Every day we all meet people and if you talk to each one long enough you will find two things about the other person, 1) you have things you agree on and 2) you have things you disagree on.
Now, the challenge is: do you agree to disagree and choose to find a way to live in peace?
As a southerner, I love to cook "southern" dishes. As a Yankee, my husband has "northern" taste for his. When we first were married I would get upset when I prepared a delicious meal and he would he would come home and start tasting it and telling me: "This needs a little allspice, this needs a little turmeric, this needs a little dill,..." To my way of tasting it needed nothing but for him to be thankful I prepared it and to be eaten!
And so meal after meal, he would doctor the dishes and I would get angry. Besides not wanting him to doctor my perfect dish, after he doctored it, I did not like the taste and could not eat it. I made it. It took me hours, now thanks to his doctoring it with Yankee spices, I could not eat it. It was strange tasting and I did not want the strange taste, my dish was good enough.

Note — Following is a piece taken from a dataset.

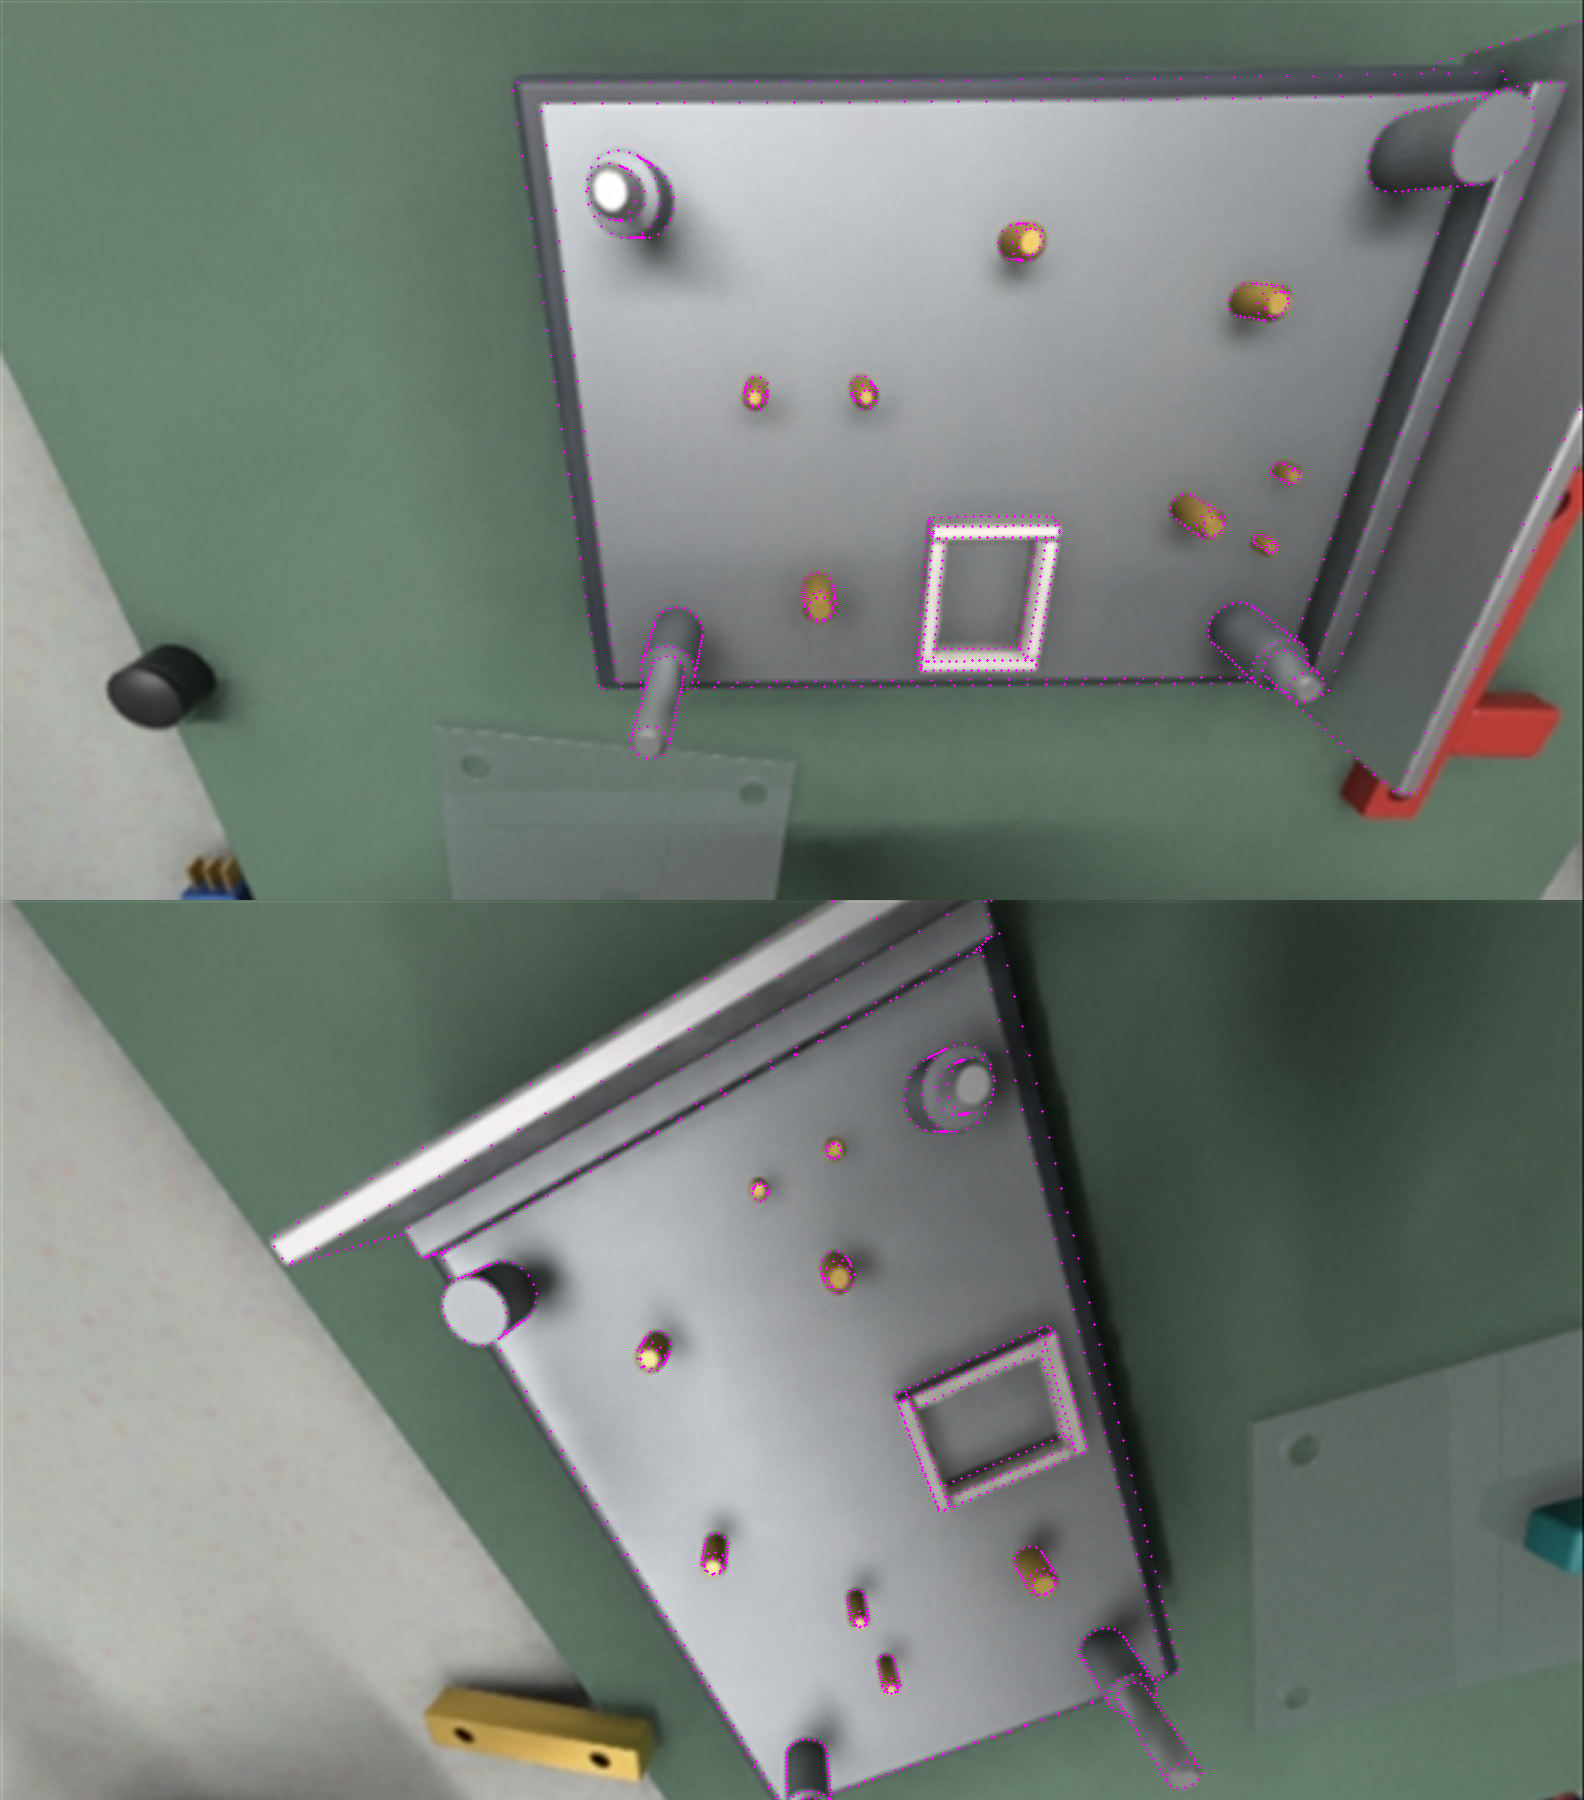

Finally, he did this doctoring enough, that I stopped cooking for him altogether, I told him to eat at this mother's. I could eat a quick banana sandwich and voila, no dishes to clean or wash, I cut my time in the kitchen to zero. Banana sandwiches make grocery shopping easier too. I really disliked grocery shopping!
He was not happy with my decision. His mother cooked for him every day of his life, when he was home, he thought a wife would too. I gave him a recipe book and said, "You can read, you can learn to cook!"
In time after years of marriage, many things changed for the better, he learned to cook, (bonus, he loved to cook) and he loved to go to the grocery store shopping, we each cooked our dish and would separate out a portion for the other to flavor it to individual tastes, and he learned to like some of my Southern dishes, and I learn to like some of his Yankee dishes. We laugh now when we think of the arguments over cooking we use to share. We both are great cooks and now we both cook holiday meals. I make the southern dishes we like as a family and he makes his Yankee dishes, the children are great cooks as well. Holiday dinners have everyone's favorite dish on the table.
Everyone helps to buy, cook, and clean up the dishes. There are no disagreements anymore.
Thankful for disagreeable viewpoints that cause change. If peace is to be, we all need to pitch in to help. First ground rules are set, respect for the rules, and all agree to work towards the goal and in time, the respect for differing opinions with the agreement to work together. If peace is to be, it must begin with me. Now there is peace in the kitchen, it can spread to the world if we work together.